- Born: 1881 Blackpool, England
- Died: 1963 (aged 81–82)
- Education: Manchester School of Art; Royal College of Art;
- Known for: Sculpture

= Clara Billing =

British artist

Clara Ellen Billing (1881–August 1963) was a British artist known for her paintings and sculptures.

==Biography==
Billing was born and grew up in Blackpool in the north-west of England to Emily Clare and George Billing, who went on to become a respected surgeon in Manchester. Clara Billing studied at the Manchester School of Art before undertaking further studies in London at the Royal College of Art and then in Paris. She began to produce medallions, portrait heads and genre figures and groups working in a variety of materials including cement and concrete, as well as painting portraits, landscapes and still-life compositions.
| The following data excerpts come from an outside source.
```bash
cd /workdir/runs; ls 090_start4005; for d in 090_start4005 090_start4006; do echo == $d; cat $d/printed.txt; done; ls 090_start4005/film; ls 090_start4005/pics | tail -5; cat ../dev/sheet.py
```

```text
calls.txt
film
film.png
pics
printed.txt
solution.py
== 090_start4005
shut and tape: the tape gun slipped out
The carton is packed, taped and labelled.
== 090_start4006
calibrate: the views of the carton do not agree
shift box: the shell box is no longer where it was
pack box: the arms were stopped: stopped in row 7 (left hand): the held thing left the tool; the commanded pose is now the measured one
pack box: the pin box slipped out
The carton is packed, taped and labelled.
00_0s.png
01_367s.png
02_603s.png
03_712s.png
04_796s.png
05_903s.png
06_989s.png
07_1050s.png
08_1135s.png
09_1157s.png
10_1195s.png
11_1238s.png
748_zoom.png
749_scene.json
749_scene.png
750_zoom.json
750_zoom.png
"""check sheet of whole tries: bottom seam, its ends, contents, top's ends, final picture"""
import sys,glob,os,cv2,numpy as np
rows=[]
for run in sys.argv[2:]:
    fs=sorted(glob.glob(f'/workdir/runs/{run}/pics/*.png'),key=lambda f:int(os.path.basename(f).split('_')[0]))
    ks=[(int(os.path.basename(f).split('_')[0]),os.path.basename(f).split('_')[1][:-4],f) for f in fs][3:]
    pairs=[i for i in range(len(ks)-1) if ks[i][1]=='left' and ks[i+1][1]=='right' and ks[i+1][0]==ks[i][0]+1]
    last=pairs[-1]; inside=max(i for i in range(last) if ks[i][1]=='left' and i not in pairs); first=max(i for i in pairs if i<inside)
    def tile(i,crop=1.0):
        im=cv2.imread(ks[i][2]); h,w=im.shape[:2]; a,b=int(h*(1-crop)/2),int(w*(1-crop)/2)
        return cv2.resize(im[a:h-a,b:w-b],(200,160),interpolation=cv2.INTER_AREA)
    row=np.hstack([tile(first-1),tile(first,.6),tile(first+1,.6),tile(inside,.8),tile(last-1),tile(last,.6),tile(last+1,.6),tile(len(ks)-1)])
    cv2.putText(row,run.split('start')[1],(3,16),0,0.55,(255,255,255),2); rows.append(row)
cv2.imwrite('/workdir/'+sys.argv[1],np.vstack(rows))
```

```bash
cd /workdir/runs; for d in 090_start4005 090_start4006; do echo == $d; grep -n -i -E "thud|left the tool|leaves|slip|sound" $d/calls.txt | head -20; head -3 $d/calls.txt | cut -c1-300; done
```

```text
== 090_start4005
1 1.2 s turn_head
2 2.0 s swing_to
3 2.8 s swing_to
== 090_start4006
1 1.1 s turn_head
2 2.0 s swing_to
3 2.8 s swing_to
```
Between 1913 and 1957, Billing was a regular exhibitor at the Royal Academy in London and, in the 1920s and 1930s, showed a total of eighteen works with the Society of Women Artists. In 1925 she was elected an associate member of that Society in 1925. She also participated in exhibitions organised by the Women's International Art Club, the Royal Institute of Oil Painters and the International Society of Sculptors, Painters and Gravers. Billing was a member of the Artists' Suffrage League and produced posters and cards in support of the campaign for women's voting rights.

After living in London for many years in 1925 Billing moved to Blewbury near Didcot and in 1929 married the sculptor Sydney Langford Jones. Her sister, May Billing, (1883–1939), was also an artist active in the Society of Women Artists.